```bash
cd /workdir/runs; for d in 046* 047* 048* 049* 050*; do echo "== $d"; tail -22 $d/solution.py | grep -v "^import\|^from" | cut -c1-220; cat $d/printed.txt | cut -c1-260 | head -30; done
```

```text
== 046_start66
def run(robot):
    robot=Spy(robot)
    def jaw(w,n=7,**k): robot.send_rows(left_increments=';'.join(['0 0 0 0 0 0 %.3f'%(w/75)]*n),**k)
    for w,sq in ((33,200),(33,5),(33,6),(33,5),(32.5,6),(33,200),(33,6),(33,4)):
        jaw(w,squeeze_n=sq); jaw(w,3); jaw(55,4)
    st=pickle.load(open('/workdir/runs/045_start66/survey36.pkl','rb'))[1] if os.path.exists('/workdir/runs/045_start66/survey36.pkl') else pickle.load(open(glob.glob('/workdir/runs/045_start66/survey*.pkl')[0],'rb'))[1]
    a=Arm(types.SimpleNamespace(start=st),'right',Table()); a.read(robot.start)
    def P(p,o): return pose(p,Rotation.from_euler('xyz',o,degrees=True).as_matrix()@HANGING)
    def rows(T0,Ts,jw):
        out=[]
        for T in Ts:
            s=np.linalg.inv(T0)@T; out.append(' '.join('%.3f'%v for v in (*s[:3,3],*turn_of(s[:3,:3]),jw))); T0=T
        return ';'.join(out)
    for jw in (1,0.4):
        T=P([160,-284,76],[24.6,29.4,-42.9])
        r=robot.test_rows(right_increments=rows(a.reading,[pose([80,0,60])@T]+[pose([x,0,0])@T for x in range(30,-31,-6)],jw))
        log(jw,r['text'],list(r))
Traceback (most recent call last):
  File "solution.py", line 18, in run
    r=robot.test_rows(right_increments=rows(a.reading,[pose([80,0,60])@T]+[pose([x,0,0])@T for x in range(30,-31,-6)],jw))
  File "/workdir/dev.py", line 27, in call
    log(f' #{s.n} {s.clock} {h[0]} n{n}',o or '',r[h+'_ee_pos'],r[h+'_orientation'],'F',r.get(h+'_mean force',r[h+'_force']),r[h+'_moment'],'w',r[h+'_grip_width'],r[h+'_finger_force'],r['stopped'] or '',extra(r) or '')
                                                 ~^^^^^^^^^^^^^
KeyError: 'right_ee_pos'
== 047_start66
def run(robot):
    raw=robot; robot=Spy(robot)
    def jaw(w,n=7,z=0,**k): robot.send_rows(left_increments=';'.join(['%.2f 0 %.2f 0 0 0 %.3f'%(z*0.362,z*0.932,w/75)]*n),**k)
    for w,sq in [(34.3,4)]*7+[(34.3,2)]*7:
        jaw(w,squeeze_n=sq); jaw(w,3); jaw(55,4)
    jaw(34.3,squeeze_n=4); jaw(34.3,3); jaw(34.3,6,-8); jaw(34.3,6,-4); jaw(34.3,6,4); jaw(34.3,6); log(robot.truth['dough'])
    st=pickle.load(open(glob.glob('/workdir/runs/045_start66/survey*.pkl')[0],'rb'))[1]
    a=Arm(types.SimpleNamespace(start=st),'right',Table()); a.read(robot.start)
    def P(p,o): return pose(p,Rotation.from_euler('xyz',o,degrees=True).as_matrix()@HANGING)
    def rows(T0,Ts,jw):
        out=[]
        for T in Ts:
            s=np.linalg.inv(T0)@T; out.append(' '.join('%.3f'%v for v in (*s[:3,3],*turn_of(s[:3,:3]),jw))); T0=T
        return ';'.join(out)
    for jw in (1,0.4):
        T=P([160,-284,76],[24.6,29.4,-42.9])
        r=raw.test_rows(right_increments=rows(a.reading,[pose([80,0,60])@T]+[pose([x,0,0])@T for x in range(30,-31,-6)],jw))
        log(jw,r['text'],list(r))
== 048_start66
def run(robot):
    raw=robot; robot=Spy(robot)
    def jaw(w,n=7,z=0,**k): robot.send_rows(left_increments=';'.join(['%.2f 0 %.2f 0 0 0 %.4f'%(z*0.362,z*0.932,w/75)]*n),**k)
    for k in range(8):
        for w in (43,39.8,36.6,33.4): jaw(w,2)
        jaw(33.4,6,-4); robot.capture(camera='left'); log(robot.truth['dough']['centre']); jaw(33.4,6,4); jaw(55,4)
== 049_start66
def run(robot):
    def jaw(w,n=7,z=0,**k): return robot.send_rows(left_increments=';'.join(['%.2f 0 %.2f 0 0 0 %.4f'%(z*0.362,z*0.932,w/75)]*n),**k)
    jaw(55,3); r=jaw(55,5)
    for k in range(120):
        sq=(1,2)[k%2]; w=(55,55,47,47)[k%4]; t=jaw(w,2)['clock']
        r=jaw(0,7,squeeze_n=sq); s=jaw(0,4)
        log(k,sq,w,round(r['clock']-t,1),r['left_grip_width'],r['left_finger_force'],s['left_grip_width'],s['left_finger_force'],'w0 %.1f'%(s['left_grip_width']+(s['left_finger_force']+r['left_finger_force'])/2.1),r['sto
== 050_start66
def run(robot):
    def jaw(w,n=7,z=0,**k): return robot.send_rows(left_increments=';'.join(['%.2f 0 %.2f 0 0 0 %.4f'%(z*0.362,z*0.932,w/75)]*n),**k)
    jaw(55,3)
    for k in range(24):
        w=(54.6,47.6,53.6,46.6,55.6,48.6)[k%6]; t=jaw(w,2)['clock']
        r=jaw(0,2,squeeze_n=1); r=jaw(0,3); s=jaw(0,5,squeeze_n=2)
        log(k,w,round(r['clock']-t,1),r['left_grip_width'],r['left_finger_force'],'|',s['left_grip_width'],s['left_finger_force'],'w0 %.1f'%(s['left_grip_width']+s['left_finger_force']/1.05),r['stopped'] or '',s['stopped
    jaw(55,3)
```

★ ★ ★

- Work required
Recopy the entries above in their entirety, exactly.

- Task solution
```bash
cd /workdir/runs; for d in 046* 047* 048* 049* 050*; do echo "== $d"; tail -22 $d/solution.py | grep -v "^import\|^from" | cut -c1-220; cat $d/printed.txt | cut -c1-260 | head -30; done
```

```text
== 046_start66
def run(robot):
    robot=Spy(robot)
    def jaw(w,n=7,**k): robot.send_rows(left_increments=';'.join(['0 0 0 0 0 0 %.3f'%(w/75)]*n),**k)
    for w,sq in ((33,200),(33,5),(33,6),(33,5),(32.5,6),(33,200),(33,6),(33,4)):
        jaw(w,squeeze_n=sq); jaw(w,3); jaw(55,4)
    st=pickle.load(open('/workdir/runs/045_start66/survey36.pkl','rb'))[1] if os.path.exists('/workdir/runs/045_start66/survey36.pkl') else pickle.load(open(glob.glob('/workdir/runs/045_start66/survey*.pkl')[0],'rb'))[1]
    a=Arm(types.SimpleNamespace(start=st),'right',Table()); a.read(robot.start)
    def P(p,o): return pose(p,Rotation.from_euler('xyz',o,degrees=True).as_matrix()@HANGING)
    def rows(T0,Ts,jw):
        out=[]
        for T in Ts:
            s=np.linalg.inv(T0)@T; out.append(' '.join('%.3f'%v for v in (*s[:3,3],*turn_of(s[:3,:3]),jw))); T0=T
        return ';'.join(out)
    for jw in (1,0.4):
        T=P([160,-284,76],[24.6,29.4,-42.9])
        r=robot.test_rows(right_increments=rows(a.reading,[pose([80,0,60])@T]+[pose([x,0,0])@T for x in range(30,-31,-6)],jw))
        log(jw,r['text'],list(r))
Traceback (most recent call last):
  File "solution.py", line 18, in run
    r=robot.test_rows(right_increments=rows(a.reading,[pose([80,0,60])@T]+[pose([x,0,0])@T for x in range(30,-31,-6)],jw))
  File "/workdir/dev.py", line 27, in call
    log(f' #{s.n} {s.clock} {h[0]} n{n}',o or '',r[h+'_ee_pos'],r[h+'_orientation'],'F',r.get(h+'_mean force',r[h+'_force']),r[h+'_moment'],'w',r[h+'_grip_width'],r[h+'_finger_force'],r['stopped'] or '',extra(r) or '')
                                                 ~^^^^^^^^^^^^^
KeyError: 'right_ee_pos'
== 047_start66
def run(robot):
    raw=robot; robot=Spy(robot)
    def jaw(w,n=7,z=0,**k): robot.send_rows(left_increments=';'.join(['%.2f 0 %.2f 0 0 0 %.3f'%(z*0.362,z*0.932,w/75)]*n),**k)
    for w,sq in [(34.3,4)]*7+[(34.3,2)]*7:
        jaw(w,squeeze_n=sq); jaw(w,3); jaw(55,4)
    jaw(34.3,squeeze_n=4); jaw(34.3,3); jaw(34.3,6,-8); jaw(34.3,6,-4); jaw(34.3,6,4); jaw(34.3,6); log(robot.truth['dough'])
    st=pickle.load(open(glob.glob('/workdir/runs/045_start66/survey*.pkl')[0],'rb'))[1]
    a=Arm(types.SimpleNamespace(start=st),'right',Table()); a.read(robot.start)
    def P(p,o): return pose(p,Rotation.from_euler('xyz',o,degrees=True).as_matrix()@HANGING)
    def rows(T0,Ts,jw):
        out=[]
        for T in Ts:
            s=np.linalg.inv(T0)@T; out.append(' '.join('%.3f'%v for v in (*s[:3,3],*turn_of(s[:3,:3]),jw))); T0=T
        return ';'.join(out)
    for jw in (1,0.4):
        T=P([160,-284,76],[24.6,29.4,-42.9])
        r=raw.test_rows(right_increments=rows(a.reading,[pose([80,0,60])@T]+[pose([x,0,0])@T for x in range(30,-31,-6)],jw))
        log(jw,r['text'],list(r))
== 048_start66
def run(robot):
    raw=robot; robot=Spy(robot)
    def jaw(w,n=7,z=0,**k): robot.send_rows(left_increments=';'.join(['%.2f 0 %.2f 0 0 0 %.4f'%(z*0.362,z*0.932,w/75)]*n),**k)
    for k in range(8):
        for w in (43,39.8,36.6,33.4): jaw(w,2)
        jaw(33.4,6,-4); robot.capture(camera='left'); log(robot.truth['dough']['centre']); jaw(33.4,6,4); jaw(55,4)
== 049_start66
def run(robot):
    def jaw(w,n=7,z=0,**k): return robot.send_rows(left_increments=';'.join(['%.2f 0 %.2f 0 0 0 %.4f'%(z*0.362,z*0.932,w/75)]*n),**k)
    jaw(55,3); r=jaw(55,5)
    for k in range(120):
        sq=(1,2)[k%2]; w=(55,55,47,47)[k%4]; t=jaw(w,2)['clock']
        r=jaw(0,7,squeeze_n=sq); s=jaw(0,4)
        log(k,sq,w,round(r['clock']-t,1),r['left_grip_width'],r['left_finger_force'],s['left_grip_width'],s['left_finger_force'],'w0 %.1f'%(s['left_grip_width']+(s['left_finger_force']+r['left_finger_force'])/2.1),r['sto
== 050_start66
def run(robot):
    def jaw(w,n=7,z=0,**k): return robot.send_rows(left_increments=';'.join(['%.2f 0 %.2f 0 0 0 %.4f'%(z*0.362,z*0.932,w/75)]*n),**k)
    jaw(55,3)
    for k in range(24):
        w=(54.6,47.6,53.6,46.6,55.6,48.6)[k%6]; t=jaw(w,2)['clock']
        r=jaw(0,2,squeeze_n=1); r=jaw(0,3); s=jaw(0,5,squeeze_n=2)
        log(k,w,round(r['clock']-t,1),r['left_grip_width'],r['left_finger_force'],'|',s['left_grip_width'],s['left_finger_force'],'w0 %.1f'%(s['left_grip_width']+s['left_finger_force']/1.05),r['stopped'] or '',s['stopped
    jaw(55,3)
```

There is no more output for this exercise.